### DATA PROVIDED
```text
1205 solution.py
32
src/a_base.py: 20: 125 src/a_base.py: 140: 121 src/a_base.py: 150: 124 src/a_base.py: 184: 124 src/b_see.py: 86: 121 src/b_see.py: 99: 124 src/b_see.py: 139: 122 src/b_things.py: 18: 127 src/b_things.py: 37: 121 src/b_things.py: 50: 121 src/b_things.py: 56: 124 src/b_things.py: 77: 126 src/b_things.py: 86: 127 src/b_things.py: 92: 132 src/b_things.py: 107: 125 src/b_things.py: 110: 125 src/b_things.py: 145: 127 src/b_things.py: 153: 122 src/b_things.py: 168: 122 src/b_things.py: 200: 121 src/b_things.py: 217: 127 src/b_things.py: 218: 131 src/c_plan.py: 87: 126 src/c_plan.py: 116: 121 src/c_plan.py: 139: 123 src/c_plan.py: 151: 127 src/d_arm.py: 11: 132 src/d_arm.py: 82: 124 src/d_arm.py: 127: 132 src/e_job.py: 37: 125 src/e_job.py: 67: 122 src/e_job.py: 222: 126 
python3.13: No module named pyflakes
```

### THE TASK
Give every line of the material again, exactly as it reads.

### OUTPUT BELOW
```text
1205 solution.py
32
src/a_base.py: 20: 125 src/a_base.py: 140: 121 src/a_base.py: 150: 124 src/a_base.py: 184: 124 src/b_see.py: 86: 121 src/b_see.py: 99: 124 src/b_see.py: 139: 122 src/b_things.py: 18: 127 src/b_things.py: 37: 121 src/b_things.py: 50: 121 src/b_things.py: 56: 124 src/b_things.py: 77: 126 src/b_things.py: 86: 127 src/b_things.py: 92: 132 src/b_things.py: 107: 125 src/b_things.py: 110: 125 src/b_things.py: 145: 127 src/b_things.py: 153: 122 src/b_things.py: 168: 122 src/b_things.py: 200: 121 src/b_things.py: 217: 127 src/b_things.py: 218: 131 src/c_plan.py: 87: 126 src/c_plan.py: 116: 121 src/c_plan.py: 139: 123 src/c_plan.py: 151: 127 src/d_arm.py: 11: 132 src/d_arm.py: 82: 124 src/d_arm.py: 127: 132 src/e_job.py: 37: 125 src/e_job.py: 67: 122 src/e_job.py: 222: 126 
python3.13: No module named pyflakes
```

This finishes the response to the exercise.